Come funziona il chiptuning per le moto

Oggi l’elettronica permette di gestire in maniera molto interessante il comportamento delle moto, soprattutto delle hypersport.

Le case costruttrici si sono rese conto di dover trovare un compromesso per tutti i tipi di utenti: sia quelli che utilizzano il loro mezzo nella quotidianità, sia quelli che lo usano in pista.

Non solo: oggi le normative anti-inquinamento sono piuttosto severe e impongono limiti da osservare scrupolosamente.

Soprattutto quest’ultimo fattore spesso causa una erogazione poco fluida, spigolosa e “strozzata”, con accentuato on-off soprattutto nel range che va dallo 0 al 50% di gas e regimi che vanno dai 1500 ai 7/8000g/m per le quattro cilindri e dai 1500 ai 5/6000 per le bicilindriche (zona dove vengono fatti i controlli x le omologazioni).

Fino a qualche tempo fa l’accesso alla programmazione delle centraline originali (ECU, Engine Control Unit) era molto problematico, di conseguenza si era costretti a ricorrere ai classici moduli aggiuntivi. Questa soluzione era comunque parziale e non sufficiente a rimuovere tutte le criticità.

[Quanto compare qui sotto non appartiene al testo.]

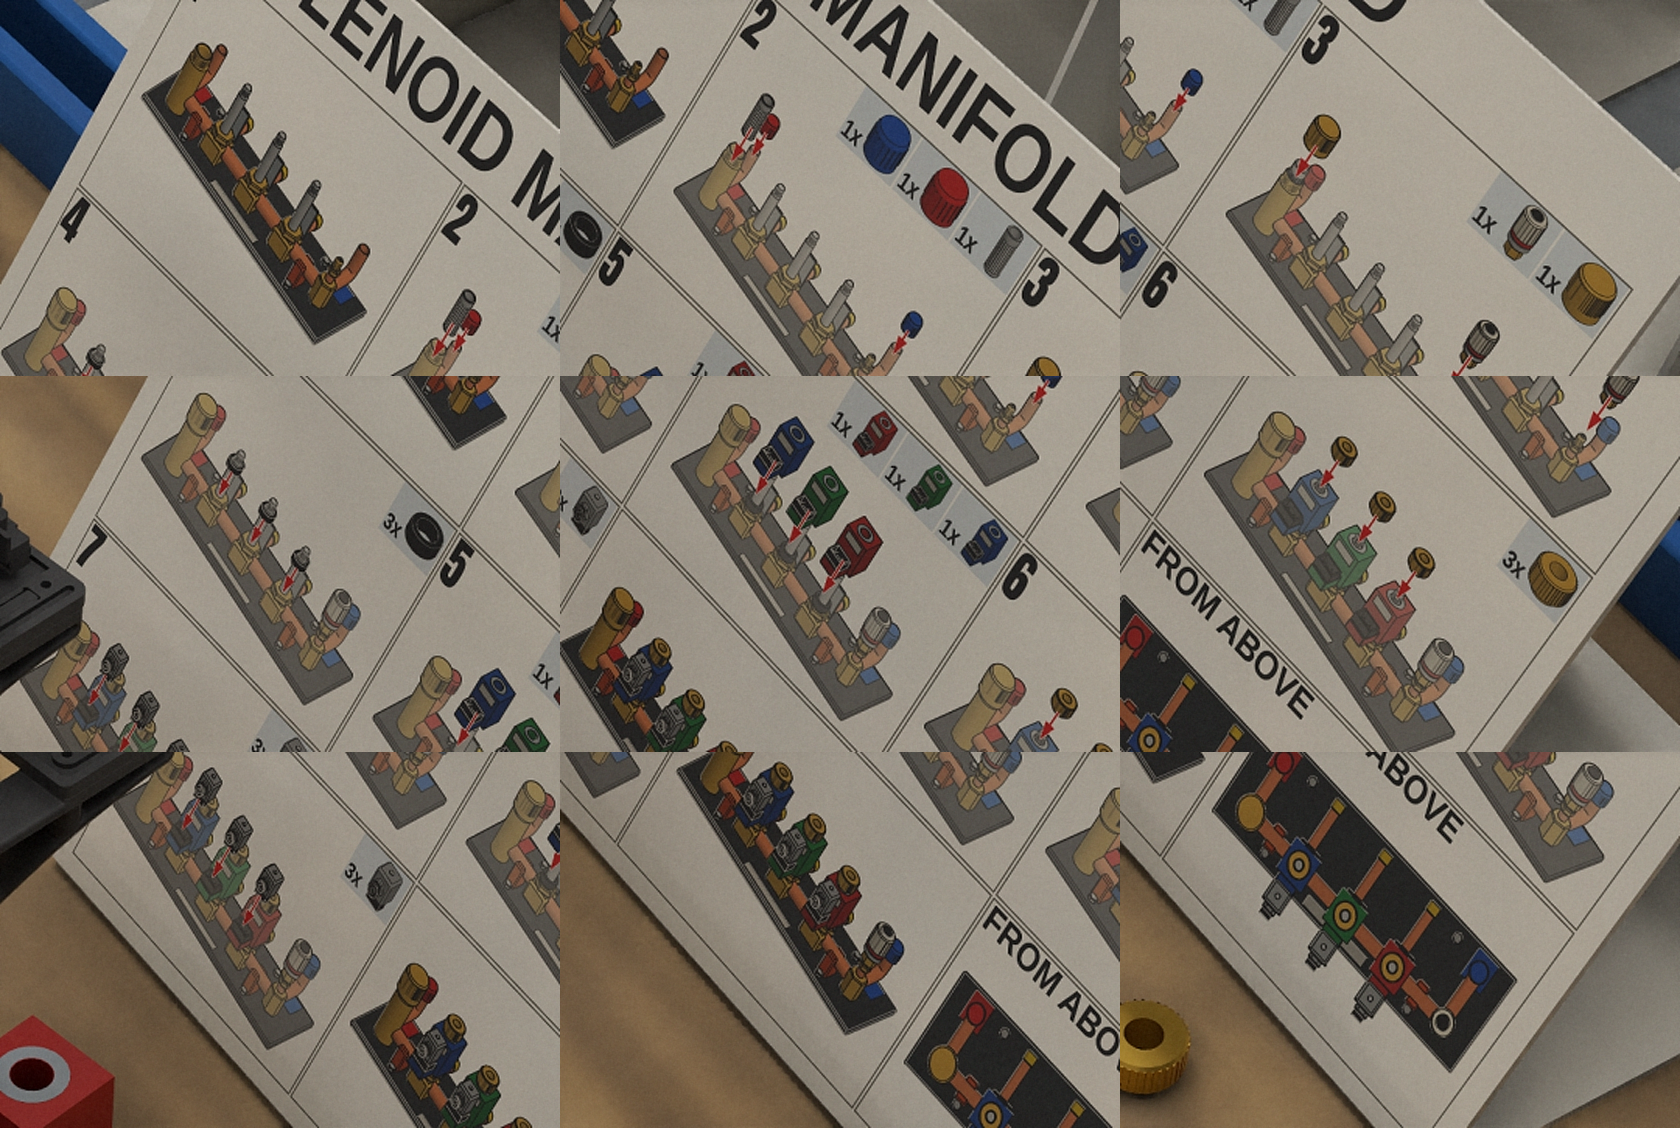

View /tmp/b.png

Oggi, invece, è possibile intervenire direttamente sulle ECU: l’opportunità di modificarne i parametri ha dei vantaggi importantissimi, tra cui la possibilità di introdurre limitazioni per un utilizzo su pista e quella di adeguare al meglio il comportamento del mezzo in base alle proprie esigenze.

L’elettronica delle moto è una componente fondamentale almeno quanto il motore o i freni, e deve essere studiata per amplificare il piacere di guida.

Per questo motivo le mappature svolgono un ottimo lavoro, allargando il campo di utilizzo della moto: da una guida sportiva esasperata alla morbidezza indispensabile per guidare su strada bagnata.

Le migliorie apportate dal chiptuning delle moto

Il chiptuning delle moto è oggi una pratica molto diffusa: se il motore della moto, escluse le motociclette a due tempi, nella maggior parte dei casi è aspirato, ciò significa che è possibile apportare delle migliorie, seppur minime, ai valori di potenza e coppia.

Tra le migliorie chi possono apportare ci sono:

  • aumento della cilindrata, attraverso la modifica delle misure di alesaggio e corsa;
  • aumento del numero dei giri;
  • riduzione di attriti interni.

Una delle principali modifiche è quella che riguarda la sostituzione del terminale di scarico, per avere un aumento delle prestazioni.

In linea generale, la rimappatura della centralina viene effettuata contestualmente alla sostituzione completa dell’impianto di scarico e del filtro dell’aria.

Il chiptuning  è diffuso particolarmente tra i motociclisti che amano la pista, un luogo dove l’omologazione del mezzo non è sempre necessaria, al contrario delle prestazioni.

Alcuni costruttori vendono le proprie moto con un secondo impianto di scarico e una diversa mappatura della centralina motore, per l’uso esclusivo in pista. In questo modo si possono ottenere incrementi di coppia e potenza nell’ordine del 5%, al massimo del 10%, senza pregiudicare l’affidabilità complessiva del mezzo.

La rimappatura delle moto, attraverso la modifica di alcuni parametri rende possibile una maggiore prontezza e fluidità di guida, tirando fuori la grinta dalla moto anche ai bassi regimi.

Tra gli interventi che vengono fatti più di frequente ci sono la mappatura iniezione su tutti gli iniettori, l’anticipo accensione, l’inserimento di un limitatore di giri.  Vengono anche essere inserite varie disattivazioni: per esempio, quella della sonda lambda, dell’aria allo scarico, dell’immobilizer. Oppure l’attivazione del cambio elettronico e altre funzioni speciali.

Oggi le mappature più diffuse sono tre:

  • Sport, che amplifica la rotazione dell’acceleratore per una risposta del motore pronta ed aggressiva;
  • Normal,che risponde con accelerazioni meno violente;
  • Rain,che di solito riduce le prestazioni di un 20-25%, oltre a evitare improvvise derapate su fondi scivolosi.

Il business ormai dilaga con mappe di ogni tipo: di serie, programmabili, mappature optional e addirittura software indipendenti per modificare da soli i parametri. Tuttavia, se l’utilità delle mappe multiple sulle moto più potenti è innegabile, sulle entry level meno dotate sembra essere un accessorio imposto più che altro dalla moda.